El último viaje del papa Francisco

El 21 de abril, a las 7:35 de la mañana, Francisco murió como había vivido: sin hacer demasiado ruido. Hijo de inmigrantes italianos en un barrio humilde de Buenos Aires, Jorge Mario Bergoglio aprendió pronto que las cosas importantes se hacen en silencio. Durante su pontificado llevó a la Iglesia más allá de sus mapas tradicionales, alejándola del poder y acercándola a las periferias. Su apuesta fue por un cristianismo de presencia humilde y consuelo silencioso. Así, el papa Francisco demostró que la fuerza de la fe se mide en la capacidad de estar junto a los que casi nadie ve

Por Marta Díaz de Santos

Jorge Mario Bergoglio nació en un hospital cualquiera de Buenos Aires, el 17 de diciembre de 1936. Hijo de inmigrantes italianos, sus padres, Mario José y Regina María, trabajaban duro y soñaban poco. Su padre era contador en el ferrocarril y su madre, Regina María, ama de casa. En la casa familiar se hablaba más de trabajo que de política y más de rezar que de discutir. Él, mientras tanto, creció entre partidos de fútbol en la calle, con una fe que se presentaba como forma de resistir.

Antes de ser cura fue muchas otras cosas: técnico químico, portero de discoteca, profesor… Estudió en la Escuela Técnica Industrial Nº 27 Hipólito Yrigoyen y trabajó en un laboratorio. Era bueno con las fórmulas; pero también tenía un gran hobbie: ser hincha de San Lorenzo, un amor que no renegó nunca, ni siquiera con la sotana puesta. En su adolescencia pasó una enfermedad grave: una infección pulmonar le costó parte de un pulmón; herida que marcó su vida para siempre.

Francisco no quiso trascender por sus declaraciones, sino por la visita silenciosa a una pequeña iglesia en el desierto, a un campo de refugiados, a una misa en un idioma que apenas entendía

Entró en el seminario casi de sorpresa, como quien acepta una invitación que lleva tiempo ignorando. Se hizo jesuita en 1958. De aquellos primeros años como novicio quedan fotos en blanco y negro donde se le ve serio, delgado, mirando al suelo. Sus compañeros recuerdan que era exigente, sobre todo consigo mismo.

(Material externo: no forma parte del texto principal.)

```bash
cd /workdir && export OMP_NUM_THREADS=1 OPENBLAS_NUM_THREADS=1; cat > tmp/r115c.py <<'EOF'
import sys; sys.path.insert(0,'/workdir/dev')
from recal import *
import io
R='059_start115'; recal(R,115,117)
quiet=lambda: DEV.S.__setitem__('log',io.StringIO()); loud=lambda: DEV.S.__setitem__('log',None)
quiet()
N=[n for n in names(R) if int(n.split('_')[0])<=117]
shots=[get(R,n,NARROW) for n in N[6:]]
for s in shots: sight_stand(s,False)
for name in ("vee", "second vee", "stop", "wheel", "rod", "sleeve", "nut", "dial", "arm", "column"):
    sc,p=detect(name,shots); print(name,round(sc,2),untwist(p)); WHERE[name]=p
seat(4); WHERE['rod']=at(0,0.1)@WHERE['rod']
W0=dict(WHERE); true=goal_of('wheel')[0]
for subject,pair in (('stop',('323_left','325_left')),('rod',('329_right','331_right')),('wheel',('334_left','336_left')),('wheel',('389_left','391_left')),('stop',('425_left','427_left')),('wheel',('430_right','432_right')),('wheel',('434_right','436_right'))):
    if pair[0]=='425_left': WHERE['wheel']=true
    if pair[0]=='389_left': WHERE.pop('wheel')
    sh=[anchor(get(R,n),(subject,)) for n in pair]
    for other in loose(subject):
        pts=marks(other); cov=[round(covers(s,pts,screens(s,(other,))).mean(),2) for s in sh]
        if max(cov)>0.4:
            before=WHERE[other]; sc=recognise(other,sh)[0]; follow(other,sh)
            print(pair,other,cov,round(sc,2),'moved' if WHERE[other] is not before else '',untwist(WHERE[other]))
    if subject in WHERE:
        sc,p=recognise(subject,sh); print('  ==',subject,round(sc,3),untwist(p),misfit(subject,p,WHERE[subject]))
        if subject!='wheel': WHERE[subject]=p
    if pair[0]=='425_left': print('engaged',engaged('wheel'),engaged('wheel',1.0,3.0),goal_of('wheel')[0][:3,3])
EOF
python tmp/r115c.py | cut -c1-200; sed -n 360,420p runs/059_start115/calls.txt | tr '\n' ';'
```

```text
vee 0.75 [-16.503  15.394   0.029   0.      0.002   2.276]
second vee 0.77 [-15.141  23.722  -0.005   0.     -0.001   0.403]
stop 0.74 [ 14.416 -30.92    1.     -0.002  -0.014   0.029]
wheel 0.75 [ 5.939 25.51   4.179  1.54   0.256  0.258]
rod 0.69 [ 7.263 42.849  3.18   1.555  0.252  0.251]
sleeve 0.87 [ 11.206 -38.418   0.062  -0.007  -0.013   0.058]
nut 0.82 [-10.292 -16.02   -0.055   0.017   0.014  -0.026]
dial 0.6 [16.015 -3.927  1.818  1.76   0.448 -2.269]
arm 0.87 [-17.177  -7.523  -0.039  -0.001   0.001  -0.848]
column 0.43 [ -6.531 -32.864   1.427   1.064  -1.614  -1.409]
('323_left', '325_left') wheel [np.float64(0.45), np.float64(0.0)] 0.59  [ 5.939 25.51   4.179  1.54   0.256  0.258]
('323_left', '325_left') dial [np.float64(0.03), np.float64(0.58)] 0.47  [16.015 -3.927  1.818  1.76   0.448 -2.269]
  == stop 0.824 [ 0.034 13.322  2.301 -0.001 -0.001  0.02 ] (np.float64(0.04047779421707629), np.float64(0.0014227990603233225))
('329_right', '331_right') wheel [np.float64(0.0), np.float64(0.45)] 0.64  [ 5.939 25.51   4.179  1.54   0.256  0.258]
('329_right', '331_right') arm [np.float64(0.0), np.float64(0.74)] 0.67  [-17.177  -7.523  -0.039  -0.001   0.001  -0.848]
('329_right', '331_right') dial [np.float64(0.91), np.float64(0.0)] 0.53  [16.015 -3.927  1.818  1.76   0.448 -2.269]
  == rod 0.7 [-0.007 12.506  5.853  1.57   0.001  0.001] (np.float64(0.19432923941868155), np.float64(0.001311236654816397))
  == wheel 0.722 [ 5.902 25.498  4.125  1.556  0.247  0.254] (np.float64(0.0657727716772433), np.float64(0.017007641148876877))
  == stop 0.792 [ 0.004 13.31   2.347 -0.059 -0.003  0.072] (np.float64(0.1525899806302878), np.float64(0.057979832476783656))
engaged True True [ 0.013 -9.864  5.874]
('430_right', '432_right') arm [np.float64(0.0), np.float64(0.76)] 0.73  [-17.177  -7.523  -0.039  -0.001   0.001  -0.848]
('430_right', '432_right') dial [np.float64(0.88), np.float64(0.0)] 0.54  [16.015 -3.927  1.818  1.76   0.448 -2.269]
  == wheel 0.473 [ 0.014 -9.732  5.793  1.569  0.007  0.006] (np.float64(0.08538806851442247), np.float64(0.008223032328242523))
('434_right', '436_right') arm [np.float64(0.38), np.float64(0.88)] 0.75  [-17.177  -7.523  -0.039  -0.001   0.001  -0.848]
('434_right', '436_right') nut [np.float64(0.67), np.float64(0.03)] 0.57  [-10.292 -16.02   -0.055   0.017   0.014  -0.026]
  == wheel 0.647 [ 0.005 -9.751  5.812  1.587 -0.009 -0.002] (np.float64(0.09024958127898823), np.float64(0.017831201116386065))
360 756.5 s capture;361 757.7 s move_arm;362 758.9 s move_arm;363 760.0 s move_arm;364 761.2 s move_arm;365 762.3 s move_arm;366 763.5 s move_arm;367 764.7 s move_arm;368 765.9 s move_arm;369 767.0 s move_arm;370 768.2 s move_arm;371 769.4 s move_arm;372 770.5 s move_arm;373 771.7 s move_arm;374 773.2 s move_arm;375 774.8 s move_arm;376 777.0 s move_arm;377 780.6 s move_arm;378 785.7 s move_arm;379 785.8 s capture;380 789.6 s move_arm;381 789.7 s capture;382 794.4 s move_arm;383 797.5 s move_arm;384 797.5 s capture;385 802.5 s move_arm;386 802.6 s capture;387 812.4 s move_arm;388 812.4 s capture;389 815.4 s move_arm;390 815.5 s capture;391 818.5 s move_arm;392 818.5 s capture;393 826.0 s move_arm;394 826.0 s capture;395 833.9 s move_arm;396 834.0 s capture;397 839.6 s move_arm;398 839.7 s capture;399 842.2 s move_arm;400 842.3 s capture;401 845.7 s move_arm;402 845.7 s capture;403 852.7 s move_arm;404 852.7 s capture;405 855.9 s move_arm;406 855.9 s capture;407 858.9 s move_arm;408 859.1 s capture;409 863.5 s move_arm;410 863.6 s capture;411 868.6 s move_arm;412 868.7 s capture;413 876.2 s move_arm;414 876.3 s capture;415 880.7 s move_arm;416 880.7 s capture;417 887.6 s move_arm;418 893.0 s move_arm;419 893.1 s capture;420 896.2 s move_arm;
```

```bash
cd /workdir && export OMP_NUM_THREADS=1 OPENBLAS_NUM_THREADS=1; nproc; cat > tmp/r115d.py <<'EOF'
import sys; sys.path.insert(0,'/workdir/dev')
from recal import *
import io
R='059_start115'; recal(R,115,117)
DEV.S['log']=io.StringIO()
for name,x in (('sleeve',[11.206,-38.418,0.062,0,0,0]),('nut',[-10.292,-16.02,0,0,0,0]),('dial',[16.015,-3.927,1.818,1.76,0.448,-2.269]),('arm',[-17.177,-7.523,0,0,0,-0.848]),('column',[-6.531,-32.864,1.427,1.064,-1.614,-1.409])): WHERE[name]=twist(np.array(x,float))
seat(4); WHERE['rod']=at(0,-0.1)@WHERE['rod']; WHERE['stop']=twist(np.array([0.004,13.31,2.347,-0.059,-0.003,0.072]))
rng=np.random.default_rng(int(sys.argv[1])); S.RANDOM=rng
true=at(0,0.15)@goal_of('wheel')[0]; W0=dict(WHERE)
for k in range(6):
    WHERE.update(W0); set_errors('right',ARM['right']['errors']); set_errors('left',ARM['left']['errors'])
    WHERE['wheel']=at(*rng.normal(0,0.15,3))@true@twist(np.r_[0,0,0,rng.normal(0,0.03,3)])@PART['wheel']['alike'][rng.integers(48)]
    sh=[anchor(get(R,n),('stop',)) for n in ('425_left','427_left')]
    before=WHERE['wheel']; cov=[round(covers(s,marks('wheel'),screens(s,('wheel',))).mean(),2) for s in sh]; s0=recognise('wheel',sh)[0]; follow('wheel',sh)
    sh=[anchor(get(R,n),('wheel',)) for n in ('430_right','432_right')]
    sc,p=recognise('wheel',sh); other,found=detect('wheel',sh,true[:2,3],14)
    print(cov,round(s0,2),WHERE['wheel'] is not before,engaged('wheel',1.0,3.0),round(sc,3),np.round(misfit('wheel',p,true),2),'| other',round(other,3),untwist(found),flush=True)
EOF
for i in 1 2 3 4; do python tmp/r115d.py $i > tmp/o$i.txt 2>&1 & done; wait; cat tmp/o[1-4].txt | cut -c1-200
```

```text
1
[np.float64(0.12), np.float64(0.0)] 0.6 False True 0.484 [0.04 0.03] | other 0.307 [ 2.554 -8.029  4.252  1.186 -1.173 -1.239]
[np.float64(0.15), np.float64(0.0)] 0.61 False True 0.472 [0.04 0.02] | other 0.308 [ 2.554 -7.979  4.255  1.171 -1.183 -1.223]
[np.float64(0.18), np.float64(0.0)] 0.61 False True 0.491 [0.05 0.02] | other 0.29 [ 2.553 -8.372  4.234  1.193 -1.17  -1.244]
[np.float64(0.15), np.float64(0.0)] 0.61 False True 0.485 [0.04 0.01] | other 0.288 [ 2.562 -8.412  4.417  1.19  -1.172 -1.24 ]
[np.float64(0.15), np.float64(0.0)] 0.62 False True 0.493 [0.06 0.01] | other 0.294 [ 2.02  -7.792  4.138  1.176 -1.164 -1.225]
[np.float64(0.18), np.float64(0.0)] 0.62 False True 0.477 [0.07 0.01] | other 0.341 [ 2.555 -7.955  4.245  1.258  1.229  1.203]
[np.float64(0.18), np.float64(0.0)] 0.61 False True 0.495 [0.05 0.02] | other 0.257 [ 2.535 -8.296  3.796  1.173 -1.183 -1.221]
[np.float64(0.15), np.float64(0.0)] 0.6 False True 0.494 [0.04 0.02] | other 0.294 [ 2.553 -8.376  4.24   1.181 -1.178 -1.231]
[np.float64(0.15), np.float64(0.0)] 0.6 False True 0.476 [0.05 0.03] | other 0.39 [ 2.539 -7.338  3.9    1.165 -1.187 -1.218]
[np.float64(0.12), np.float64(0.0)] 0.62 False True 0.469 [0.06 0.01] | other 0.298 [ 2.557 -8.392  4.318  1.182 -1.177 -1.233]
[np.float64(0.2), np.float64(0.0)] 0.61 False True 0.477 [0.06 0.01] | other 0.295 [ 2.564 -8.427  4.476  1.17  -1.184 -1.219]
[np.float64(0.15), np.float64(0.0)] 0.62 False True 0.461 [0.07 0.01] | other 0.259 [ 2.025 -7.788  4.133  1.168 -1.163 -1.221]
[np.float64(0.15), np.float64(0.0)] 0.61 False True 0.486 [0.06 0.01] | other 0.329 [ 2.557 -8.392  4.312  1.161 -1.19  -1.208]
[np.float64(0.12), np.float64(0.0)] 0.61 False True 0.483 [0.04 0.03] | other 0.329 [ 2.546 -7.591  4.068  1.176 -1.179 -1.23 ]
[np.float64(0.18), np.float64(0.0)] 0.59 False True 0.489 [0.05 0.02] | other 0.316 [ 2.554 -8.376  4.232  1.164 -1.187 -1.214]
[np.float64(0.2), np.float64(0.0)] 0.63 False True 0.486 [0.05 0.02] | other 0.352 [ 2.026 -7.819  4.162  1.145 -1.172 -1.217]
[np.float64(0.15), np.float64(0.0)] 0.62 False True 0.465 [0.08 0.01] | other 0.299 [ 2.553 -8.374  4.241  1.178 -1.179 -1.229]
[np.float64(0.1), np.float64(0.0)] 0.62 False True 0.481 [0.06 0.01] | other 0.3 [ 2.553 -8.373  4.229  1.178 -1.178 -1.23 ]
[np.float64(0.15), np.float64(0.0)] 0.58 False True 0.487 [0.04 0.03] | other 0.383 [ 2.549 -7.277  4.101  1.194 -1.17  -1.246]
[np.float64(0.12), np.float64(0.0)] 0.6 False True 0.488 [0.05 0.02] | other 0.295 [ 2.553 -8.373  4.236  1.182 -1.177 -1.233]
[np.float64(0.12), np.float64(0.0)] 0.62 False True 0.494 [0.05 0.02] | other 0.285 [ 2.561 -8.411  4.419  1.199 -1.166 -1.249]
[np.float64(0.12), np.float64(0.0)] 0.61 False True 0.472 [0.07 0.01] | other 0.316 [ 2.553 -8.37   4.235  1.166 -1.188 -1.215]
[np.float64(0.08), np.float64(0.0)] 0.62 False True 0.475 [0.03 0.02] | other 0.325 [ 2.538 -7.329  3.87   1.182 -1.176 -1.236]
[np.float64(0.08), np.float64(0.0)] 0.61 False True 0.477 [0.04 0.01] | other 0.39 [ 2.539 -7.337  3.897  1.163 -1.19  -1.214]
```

Antes de llegar a Roma, Jorge Bergoglio fue profesor de literatura y psicología en colegios de Buenos Aires. Era un lector voraz que hablaba de autores como Borges o Cervantes con una pasión que hoy cuesta imaginar en un pontífice. A sus alumnos les enseñaba a pensar, escuchar, y a mirar el mundo con compasión.

A los 36 años fue nombrado provincial de los jesuitas en Argentina, justo en los años más oscuros de la dictadura militar. No le gustaba hablar de política, pero su forma de estar ya era una política en sí misma: proteger a los perseguidos, ayudar en silencio, arriesgarse sin pedir aplausos. Después de aquellos años, su vida fue un camino de ida hacia la humildad: párroco de barrio, obispo auxiliar, cardenal discreto.

Su vida no tuvo nada de dorada, más bien se hizo a sí mismo en los barrios donde la fe no se rezaba en latín. Cuando entró en la Capilla Sixtina para el cónclave, lo hizo con un billete de regreso a Buenos Aires en el bolsillo. Su plan era votar, “perder” y volver a casa. Pero terminó siendo elegido papa. Como si Dios, o la historia, se hubiera fijado en aquel chico de Flores que nunca soñó con el poder, pero sí con cuidar a los suyos.

Y así fue. Cuando el Vaticano parecía seguir el guion de siempre, fue elegido papa y se hizo llamar Francisco, toda una declaración de intenciones.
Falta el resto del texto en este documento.